Parker v. Metropolitan Street Railway Company

Decision Date07 March 1910
Citation126 S.W. 759,140 Mo.App. 703
PartiesJAMES PARKER, Respondent, v. METROPOLITAN STREET RAILWAY COMPANY, Appellant
CourtKansas Court of Appeals

Appeal from Jackson Circuit Court.--Hon. Walter A. Powell, Judge.

AFFIRMED.

Judgment affirmed.

John H Lucas and Ben. F. White for appellant.

(1) The court erred in the admission of the testimony of Dr Krimminger in permitting the witness to state that the injury complained of did produce a certain result upon the plaintiff's nervous system. This was the very question to be passed upon by the jury. Taylor v. Railroad, 185 Mo. 239; Glasgow v. Railroad, 191 Mo. 358; Thomas v. Railroad, 125 Mo.App. 131. (2) Plaintiff's first instruction enlarges the issues made by his petition. It directs a verdict if the car was started forward "without giving him a reasonable time to get upon the platform or enter said car." The petition counts merely on his not having time to get on the platform. Roscoe v. Railway, 202 Mo. 576; Peterson v Railway, 211 Mo. 498; Hamilton v. Railway, 114 Mo.App. 504; Kirkpatrick v. Railway, 211 Mo. 68.

Shewalter & Carmody for respondent.

There was no error in the admission of the testimony of Dr. Krimminger that the injury produced certain results, for several reasons: first, a party cannot induce the lower court to make a ruling that the law is one way, and then insist on appeal that the ruling so made on the party's own insistence is error, and that the law is the other way. Parties will not be permitted to assume inconsistent positions. Bensieck v. Cook, 110 Mo. 173; McGinnis v. Printing Co., 122 Mo.App. 236; Dice v. Hamilton, 178 Mo. 90; Tower v. Compton Hill Company, 192 Mo. 379; Green v. St. Louis, 106 Mo. 458. Second, the objection was too late. Thomas v. Railway, 125 Mo.App. 135.

OPINION

ELLISON, J.

Defendant operates electric street cars on the streets in Independence, Missouri and plaintiff attempted to take passage on one of them when he was thrown therefrom, which he alleges was caused by the negligent starting of the car. He recovered judgment in the trial court.

It appears that plaintiff awaited a car at a regular stopping place on a street crossing, and that as one approached he signalled it to stop. That as it came to a stop he took hold of the handrail, put one foot on the lower platform step and had just raised his other foot from the ground when the motorman started the car forward, throwing him off and onto the ground, whereby he was injured. It appears that he had a dinner pail and a small empty tin bucket in one hand and that while struggling to maintain himself on the car he was carried about sixty feet before he fell to the ground.

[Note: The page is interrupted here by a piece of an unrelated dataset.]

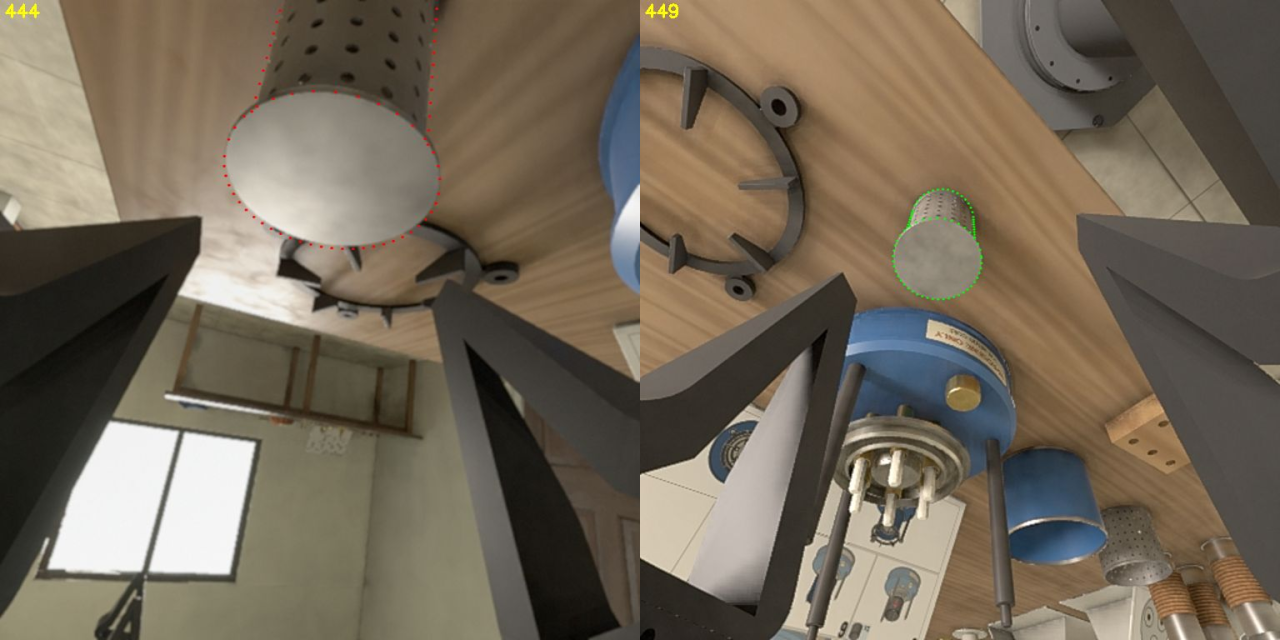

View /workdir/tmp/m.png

The trial court properly refused instruction "A" offered by defendant. If for nothing else, it is drawn on a theory that the motorman intended to pass plaintiff, who was on the south side of the street, and cross over to the north side, where he would stop for him. There was no evidence of this. There was evidence for defendant tending to show that the north side of the street was the usual stopping place; but in this instance it was shown that the motorman, in answer to plaintiff's signal, had either actually stopped or was so near stopped, it was difficult to tell. It is apparent from the testimony of the motorman himself, introduced by defendant, that he was not intending to pass plaintiff but that he had either actually stopped or had about stopped. He said "it had not come quite to a stop, but had slowed down very slow." And the conductor testified that "I don't think the car came to a dead stop, that's my recollection, it did not."

The case shows that while the north side of the street may have been the usual stopping place, yet it was not always so, and in this instance the plaintiff was on the south side and the motorman had either actually stopped the car for him or was doing so when plaintiff, possibly before it came to a "dead stop" got upon the step and then the power was turned on, starting the car forward so as to throw him off.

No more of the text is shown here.